USNS Sumner (T-AGS-61) is a oceanographic survey ship that became operational in 1997. It is the fourth United States Navy ship named Sumner, in this case for Thomas Hubbard Sumner, an American sea captain who discovered the principles of celestial navigation by circle of equal altitude. These ships are crewed by a small crew of civilian mariners, supporting an even smaller contingent of United States Navy personnel.

According to Carol Rosenberg, writing in the Miami Herald, the vessel was scheduled to be placed out of service in 2014. Rosenberg reported speculation that Summer would be transferred to the United States Coast Guard. The Coast Guard would use the ship to counter smugglers in the Caribbean Sea, where she would be stationed as a permanent helicopter station.
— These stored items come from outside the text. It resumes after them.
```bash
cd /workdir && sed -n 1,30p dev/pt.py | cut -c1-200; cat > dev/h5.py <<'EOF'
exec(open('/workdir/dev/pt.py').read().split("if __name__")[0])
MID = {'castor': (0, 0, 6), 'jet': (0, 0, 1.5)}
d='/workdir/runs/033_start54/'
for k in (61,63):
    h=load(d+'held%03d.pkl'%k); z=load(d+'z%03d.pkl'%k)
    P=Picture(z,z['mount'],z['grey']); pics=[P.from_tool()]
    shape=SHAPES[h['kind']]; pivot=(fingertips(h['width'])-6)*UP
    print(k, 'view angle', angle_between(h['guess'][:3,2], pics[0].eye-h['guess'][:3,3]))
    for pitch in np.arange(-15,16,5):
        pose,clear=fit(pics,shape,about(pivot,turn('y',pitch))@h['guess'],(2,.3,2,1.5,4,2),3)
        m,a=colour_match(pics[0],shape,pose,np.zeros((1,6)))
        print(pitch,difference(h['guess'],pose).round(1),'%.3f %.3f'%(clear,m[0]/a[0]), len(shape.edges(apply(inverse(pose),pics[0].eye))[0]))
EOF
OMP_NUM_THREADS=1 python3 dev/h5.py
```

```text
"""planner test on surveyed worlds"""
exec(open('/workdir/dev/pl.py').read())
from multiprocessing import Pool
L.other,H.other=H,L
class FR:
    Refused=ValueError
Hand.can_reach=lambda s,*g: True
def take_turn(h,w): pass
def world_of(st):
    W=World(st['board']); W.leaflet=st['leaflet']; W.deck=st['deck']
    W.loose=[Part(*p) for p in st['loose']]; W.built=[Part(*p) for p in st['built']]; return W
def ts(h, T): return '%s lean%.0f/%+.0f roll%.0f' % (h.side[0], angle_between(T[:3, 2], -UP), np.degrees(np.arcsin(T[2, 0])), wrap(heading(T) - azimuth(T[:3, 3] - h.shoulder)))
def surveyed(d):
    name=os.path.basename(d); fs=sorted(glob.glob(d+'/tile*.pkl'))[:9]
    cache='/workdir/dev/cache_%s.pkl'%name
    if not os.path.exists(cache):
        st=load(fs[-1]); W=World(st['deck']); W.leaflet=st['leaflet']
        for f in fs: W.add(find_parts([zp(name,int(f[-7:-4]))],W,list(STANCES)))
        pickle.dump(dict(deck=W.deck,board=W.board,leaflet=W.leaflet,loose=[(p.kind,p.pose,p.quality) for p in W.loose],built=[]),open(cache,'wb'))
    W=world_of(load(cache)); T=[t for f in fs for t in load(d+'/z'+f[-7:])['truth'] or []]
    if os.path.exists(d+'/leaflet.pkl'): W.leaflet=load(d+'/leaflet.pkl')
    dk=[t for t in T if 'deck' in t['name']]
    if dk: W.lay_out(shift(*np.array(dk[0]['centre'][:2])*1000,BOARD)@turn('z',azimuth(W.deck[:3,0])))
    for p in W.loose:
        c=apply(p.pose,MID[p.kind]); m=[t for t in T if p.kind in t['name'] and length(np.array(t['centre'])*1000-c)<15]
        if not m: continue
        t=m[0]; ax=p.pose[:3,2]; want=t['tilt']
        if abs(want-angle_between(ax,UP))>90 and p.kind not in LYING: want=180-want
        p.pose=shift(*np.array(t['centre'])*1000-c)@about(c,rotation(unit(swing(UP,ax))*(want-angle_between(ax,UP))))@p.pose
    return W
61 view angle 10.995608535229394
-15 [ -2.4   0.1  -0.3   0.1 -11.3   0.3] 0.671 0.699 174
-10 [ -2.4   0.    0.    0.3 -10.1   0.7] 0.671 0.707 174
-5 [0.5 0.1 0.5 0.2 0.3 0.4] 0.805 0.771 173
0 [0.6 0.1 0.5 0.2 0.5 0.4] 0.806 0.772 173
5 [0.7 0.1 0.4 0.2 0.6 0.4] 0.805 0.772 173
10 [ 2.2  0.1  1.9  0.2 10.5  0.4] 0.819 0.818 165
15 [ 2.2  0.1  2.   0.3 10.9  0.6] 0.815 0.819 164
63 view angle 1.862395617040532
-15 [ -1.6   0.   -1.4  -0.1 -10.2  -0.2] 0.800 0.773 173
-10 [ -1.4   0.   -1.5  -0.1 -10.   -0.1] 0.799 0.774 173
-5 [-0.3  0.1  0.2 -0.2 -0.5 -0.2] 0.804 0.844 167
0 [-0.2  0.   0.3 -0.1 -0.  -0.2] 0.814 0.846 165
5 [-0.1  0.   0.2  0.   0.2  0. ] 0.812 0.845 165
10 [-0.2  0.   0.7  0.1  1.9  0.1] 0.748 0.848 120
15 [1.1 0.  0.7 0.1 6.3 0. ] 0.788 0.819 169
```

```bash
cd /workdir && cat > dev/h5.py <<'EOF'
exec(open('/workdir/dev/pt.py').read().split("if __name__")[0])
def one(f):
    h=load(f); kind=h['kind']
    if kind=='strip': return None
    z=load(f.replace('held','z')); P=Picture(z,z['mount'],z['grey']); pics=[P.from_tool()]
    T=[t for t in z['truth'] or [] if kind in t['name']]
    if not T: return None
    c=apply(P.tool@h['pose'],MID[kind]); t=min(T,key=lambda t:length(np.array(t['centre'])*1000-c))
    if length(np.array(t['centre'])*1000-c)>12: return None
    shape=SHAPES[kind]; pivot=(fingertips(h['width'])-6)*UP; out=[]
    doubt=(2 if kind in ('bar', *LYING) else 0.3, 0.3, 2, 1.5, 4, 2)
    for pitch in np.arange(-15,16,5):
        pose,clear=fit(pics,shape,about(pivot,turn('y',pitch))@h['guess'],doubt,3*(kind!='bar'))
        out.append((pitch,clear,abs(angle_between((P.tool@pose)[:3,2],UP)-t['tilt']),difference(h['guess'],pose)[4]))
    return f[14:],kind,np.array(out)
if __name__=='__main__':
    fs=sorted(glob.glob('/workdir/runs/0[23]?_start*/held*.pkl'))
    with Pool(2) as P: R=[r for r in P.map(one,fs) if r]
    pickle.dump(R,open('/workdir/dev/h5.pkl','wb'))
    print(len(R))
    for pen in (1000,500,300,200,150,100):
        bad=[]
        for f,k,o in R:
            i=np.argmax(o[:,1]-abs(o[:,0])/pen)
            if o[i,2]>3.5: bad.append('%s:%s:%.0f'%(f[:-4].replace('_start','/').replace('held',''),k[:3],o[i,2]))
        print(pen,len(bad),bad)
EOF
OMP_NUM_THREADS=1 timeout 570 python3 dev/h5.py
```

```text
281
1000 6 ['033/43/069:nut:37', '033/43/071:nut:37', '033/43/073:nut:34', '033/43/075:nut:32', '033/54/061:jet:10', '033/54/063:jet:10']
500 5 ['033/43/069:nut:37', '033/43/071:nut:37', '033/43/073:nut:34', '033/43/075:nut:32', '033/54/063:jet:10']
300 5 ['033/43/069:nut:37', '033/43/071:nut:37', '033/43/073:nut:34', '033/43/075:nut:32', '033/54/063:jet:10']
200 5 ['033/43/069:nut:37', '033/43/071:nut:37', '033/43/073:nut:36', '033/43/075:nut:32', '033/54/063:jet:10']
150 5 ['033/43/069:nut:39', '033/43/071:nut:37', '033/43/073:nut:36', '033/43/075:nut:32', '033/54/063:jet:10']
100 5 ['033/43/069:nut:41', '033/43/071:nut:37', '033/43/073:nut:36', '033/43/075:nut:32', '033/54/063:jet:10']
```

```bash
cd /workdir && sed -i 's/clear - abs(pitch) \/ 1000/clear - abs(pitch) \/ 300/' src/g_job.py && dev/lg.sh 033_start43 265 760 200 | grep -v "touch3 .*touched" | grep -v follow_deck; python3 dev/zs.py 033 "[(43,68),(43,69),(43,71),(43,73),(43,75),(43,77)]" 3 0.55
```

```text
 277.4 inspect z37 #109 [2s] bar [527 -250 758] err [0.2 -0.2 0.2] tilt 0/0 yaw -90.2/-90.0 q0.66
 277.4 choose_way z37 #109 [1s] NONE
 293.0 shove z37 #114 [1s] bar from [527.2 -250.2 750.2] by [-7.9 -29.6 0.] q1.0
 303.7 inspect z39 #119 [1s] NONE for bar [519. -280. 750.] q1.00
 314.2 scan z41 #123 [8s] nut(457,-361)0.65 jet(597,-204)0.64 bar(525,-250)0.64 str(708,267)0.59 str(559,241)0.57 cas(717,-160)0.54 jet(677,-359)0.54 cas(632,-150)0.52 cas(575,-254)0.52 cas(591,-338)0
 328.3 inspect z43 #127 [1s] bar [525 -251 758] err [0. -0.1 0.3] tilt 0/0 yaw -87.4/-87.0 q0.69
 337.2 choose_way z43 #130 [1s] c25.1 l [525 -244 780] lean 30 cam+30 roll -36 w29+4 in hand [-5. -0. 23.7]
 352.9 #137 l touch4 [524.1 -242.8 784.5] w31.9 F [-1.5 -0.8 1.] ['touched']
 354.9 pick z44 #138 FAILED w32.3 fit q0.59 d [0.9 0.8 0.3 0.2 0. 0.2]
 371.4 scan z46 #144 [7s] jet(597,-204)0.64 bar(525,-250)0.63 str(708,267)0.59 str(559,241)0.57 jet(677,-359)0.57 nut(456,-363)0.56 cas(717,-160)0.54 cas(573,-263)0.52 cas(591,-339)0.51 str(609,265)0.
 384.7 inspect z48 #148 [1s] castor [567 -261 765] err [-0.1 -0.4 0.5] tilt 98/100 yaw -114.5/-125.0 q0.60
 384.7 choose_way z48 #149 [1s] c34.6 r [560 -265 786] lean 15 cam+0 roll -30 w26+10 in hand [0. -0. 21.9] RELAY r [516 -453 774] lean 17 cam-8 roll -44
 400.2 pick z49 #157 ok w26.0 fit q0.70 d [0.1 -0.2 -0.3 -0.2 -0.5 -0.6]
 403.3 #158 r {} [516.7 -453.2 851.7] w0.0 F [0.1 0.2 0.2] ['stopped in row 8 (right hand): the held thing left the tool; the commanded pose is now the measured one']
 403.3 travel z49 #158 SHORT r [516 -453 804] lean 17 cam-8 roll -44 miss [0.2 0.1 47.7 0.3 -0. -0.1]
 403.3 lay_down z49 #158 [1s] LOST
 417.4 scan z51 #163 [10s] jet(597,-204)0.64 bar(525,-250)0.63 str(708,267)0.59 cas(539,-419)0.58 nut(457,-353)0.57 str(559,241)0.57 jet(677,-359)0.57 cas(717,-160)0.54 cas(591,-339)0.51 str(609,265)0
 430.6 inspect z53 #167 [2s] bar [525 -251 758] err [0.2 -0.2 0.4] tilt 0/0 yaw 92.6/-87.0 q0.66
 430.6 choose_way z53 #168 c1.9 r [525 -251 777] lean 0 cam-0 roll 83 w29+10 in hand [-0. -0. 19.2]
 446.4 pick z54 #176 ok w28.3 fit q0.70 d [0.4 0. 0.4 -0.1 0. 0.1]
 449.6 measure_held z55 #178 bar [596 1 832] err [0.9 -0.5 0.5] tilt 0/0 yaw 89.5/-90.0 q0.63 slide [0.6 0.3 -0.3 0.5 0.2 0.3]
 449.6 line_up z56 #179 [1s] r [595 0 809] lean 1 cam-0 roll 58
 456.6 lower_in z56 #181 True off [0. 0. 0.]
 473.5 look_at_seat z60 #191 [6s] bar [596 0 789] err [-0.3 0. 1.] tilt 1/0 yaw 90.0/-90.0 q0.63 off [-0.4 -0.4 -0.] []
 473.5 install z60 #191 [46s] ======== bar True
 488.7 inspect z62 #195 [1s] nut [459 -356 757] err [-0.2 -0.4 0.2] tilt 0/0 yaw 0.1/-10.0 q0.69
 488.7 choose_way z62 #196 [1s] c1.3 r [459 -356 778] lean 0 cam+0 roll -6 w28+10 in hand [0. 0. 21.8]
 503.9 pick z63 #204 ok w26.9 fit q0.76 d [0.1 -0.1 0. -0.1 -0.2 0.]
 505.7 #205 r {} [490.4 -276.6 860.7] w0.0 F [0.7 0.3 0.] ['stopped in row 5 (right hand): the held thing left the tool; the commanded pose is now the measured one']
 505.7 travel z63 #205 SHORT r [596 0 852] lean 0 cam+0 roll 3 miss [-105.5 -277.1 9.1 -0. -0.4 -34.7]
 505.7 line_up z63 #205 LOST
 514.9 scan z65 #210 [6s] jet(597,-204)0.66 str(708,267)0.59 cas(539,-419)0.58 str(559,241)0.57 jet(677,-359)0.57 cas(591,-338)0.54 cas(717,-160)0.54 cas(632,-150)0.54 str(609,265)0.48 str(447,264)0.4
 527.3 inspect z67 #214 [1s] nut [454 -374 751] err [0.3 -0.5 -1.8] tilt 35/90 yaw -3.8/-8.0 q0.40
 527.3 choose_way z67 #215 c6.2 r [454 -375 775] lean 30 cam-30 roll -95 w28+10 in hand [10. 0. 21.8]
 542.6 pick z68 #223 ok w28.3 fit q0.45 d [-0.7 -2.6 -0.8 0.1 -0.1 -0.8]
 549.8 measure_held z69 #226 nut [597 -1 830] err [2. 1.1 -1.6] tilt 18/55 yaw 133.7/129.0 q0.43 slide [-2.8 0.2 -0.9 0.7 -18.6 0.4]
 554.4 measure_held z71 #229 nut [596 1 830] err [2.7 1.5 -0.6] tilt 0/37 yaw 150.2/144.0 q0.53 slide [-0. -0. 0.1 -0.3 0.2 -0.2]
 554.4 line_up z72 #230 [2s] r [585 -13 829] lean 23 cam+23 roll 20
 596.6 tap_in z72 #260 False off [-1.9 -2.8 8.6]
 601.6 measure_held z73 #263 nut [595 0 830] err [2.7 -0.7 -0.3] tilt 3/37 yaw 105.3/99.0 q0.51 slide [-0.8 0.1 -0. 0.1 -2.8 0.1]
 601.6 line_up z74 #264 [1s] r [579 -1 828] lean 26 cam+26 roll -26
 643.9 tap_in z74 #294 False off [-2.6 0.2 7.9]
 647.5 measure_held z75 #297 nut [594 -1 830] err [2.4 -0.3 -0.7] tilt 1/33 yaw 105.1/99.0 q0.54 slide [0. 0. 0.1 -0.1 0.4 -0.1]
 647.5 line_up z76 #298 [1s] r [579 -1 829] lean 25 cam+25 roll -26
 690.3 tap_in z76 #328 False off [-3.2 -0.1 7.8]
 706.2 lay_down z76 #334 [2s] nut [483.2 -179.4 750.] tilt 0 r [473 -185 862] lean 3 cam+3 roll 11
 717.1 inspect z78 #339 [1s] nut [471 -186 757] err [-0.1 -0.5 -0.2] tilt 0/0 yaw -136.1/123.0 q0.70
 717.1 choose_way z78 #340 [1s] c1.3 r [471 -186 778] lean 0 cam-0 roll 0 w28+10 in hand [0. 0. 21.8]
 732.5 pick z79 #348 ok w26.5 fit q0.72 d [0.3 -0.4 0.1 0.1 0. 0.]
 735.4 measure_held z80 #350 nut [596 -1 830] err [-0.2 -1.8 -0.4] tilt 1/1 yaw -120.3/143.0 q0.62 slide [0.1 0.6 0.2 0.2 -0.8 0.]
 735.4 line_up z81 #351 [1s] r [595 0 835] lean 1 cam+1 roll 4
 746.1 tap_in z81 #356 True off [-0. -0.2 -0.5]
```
Coast Guard sharpshooters could be quickly dispatched to intercept and apprehend smugglers. Retrofitting the ship with facilities to operate and maintain a helicopter would cost $10 million.

According to the Naval Vessel Registry, Sumner was stricken on 29 August 2014 with a disposition of Transfer. MARAD NDRF document lists her at the Beaumont Reserve Fleet, Beaumont, Texas in December 2014, with note scheduled for disposal.